In onze wereld neemt techniek een belangrijke plaats in en bepaalt voor een steeds groter gedeelte onze maatschappij en hoe wij naar de wereld kijken. Wie kan zich nu nog een leven zonder smartphone voorstellen? Tegelijkertijd hebben christenen vaak een haat-liefde verhouding met techniek en hebben vooral oog voor de negatieve gevolgen ervan. In het boek Dank God voor techniek doet theoloog en techniek-liefhebber Maaike Harmsen een manmoedige poging om dit beeld te kantelen en ons te laten realiseren dat we best dankbaar mogen zijn voor de techniek die God ons gegeven heeft. Het lijkt erop dat boeken die gaan over de invloed van techniek op onze samenleving in één van de volgende categorieën vallen: óf het betreft een optimistische kijk die gelooft dat techniek ons leven beter maakt en dat je met techniek problemen als de aanstaande klimaatcrisis kan oplossen, óf een pessimistische blik, die ervan uitgaat dat techniek de belangrijkste oorzaak van onze wereldproblemen is en dat dit in de toekomst alleen maar verergert. Harmsens boek val er precies tussenin en geeft een realistisch en pragmatisch beeld over wat techniek is en hoe je je als christen daartoe kan verhouden.
Bijbelstudies
Het boek bevat tien bijbelstudies, verdeeld over tien hoofdstukken, waarin elk hoofdstuk een technologisch thema verkend wordt en gekoppeld wordt aan een bijbellezing. Elke studie is gebaseerd op een preek die de auteur in het verleden gehouden heeft en deze zijn omgevormd tot overdenkingen die worden afgesloten met gespreksvragen.
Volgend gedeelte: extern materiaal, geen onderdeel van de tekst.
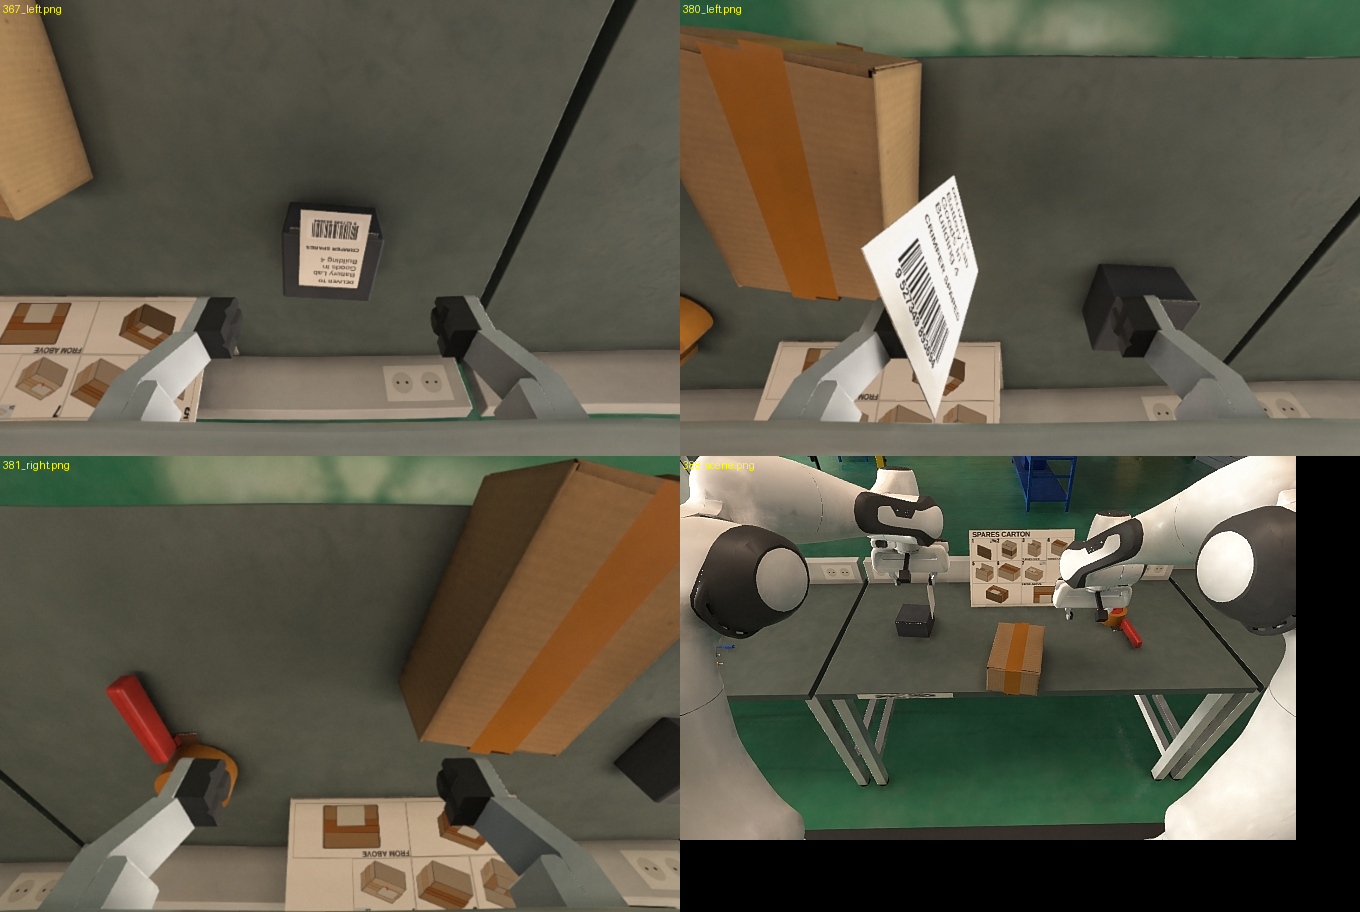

Harmsen laat een breed pallet aan technologische thema’s de revue passeren die elk zeer relevant en waarvan sommige bijzonder actueel zijn (bijvoorbeeld het thema landbouw wat in hoofdstuk 6 Speer, schoffel en kas behandeld wordt). De onderwerpen variëren van de klimaatcrisis, tot kunstmatige intelligentie (AI) tot en met het heelal en ruimtevaart. In de inleiding schrijft de auteur dat zij geen technische achtergrond heeft omdat zij “slechts theoloog” (12) is en het boek geschreven heeft uit nieuwsgierigheid naar techniek en wat er vanuit de bijbel hierover te zeggen valt. Ze hoopt dat deze nieuwsgierigheid ook bij de lezer wordt aangewakkerd en ze is daar, wat mij betreft, uitstekend in geslaagd; het boek is vlot geschreven en de technische onderwerpen worden op een toegankelijke manier uitgelegd (hetgeen een groot voordeel is als een niet-techneut een boek over techniek schrijft). De inhoud heeft tegelijkertijd ook voldoende diepgang en Harmsen weet goed de relevante thema’s en morele vraagstukken uit het vakgebied te beschrijven en koppelt deze aan interessante bijbelgedeelten.
Mensbeeld
Waar sommige recensenten haar een gebrek aan exegese verwijten, is het goed om te beseffen dat dit geen verzameling preken is maar een reeks korte inleidingen op technische thema’s vanuit bijbels perspectief, die vooral kunnen aanzetten tot een gesprek hierover met elkaar. Wat opvalt is dat bijna alle gekozen bijbelgedeelten uit het Oude Testament komen en gebaseerd zijn op theologisch-antropologische teksten, met andere woorden, teksten die gaan over wie de mens is en hoe deze zich mag verhouden tot God, andere schepselen en de wereld. Het mensbeeld wat in de Bijbel wordt geschetst biedt verrassend veel relevante aanknopingspunten voor de technologische uitdagingen van de 21ste eeuw. Het mensbeeld dat Harmsen door het boek heen schetst, en welke als een rode draad die door het boek heen loopt, is dat de mens op de aarde is gezet om de aarde te bewerken en, professor Klaas Schilder parafraserend, om zichzelf te ontwikkelen en te leren. Techniek is hierbij ontegenzeggelijk een belangrijk middel om dat te doen, met als doel om God groot te maken. Daar waar het christendom nog wel eens verweten wordt dat deze teksten misbruikt zijn als rechtvaardiging voor het plunderen en vervuilen van onze aarde (bijvoorbeeld White, 1967), merkt Harmsen terecht op dat we de aarde “niet alleen [moeten] bewerken maar ook bewaren, dat is onze diepmenselijke opdracht” (67)[1]. Ook hier valt op dat haar pragmatisch-realistische benadering een heldere en nuchtere kijk vormt die richting kan geven in maatschappelijke debatten, zoals bijvoorbeeld het stikstofdebat, die steeds meer worden gedomineerd door extreme standpunten en waar steeds minder de bereidheid is om naar elkaars standpunten te luisteren en samen te werken. Ik zou haar benadering willen kenschetsen als een moderne vorm van christelijke deugdethiek, waar bij christelijke politieke partijen gelukkig ook steeds meer aandacht voor is (bijvoorbeeld Van Putten (2022)), waaruit blijkt dat bijbels geïnformeerde deugden nog steeds een zegen kunnen zijn voor onze gepolariseerde samenleving.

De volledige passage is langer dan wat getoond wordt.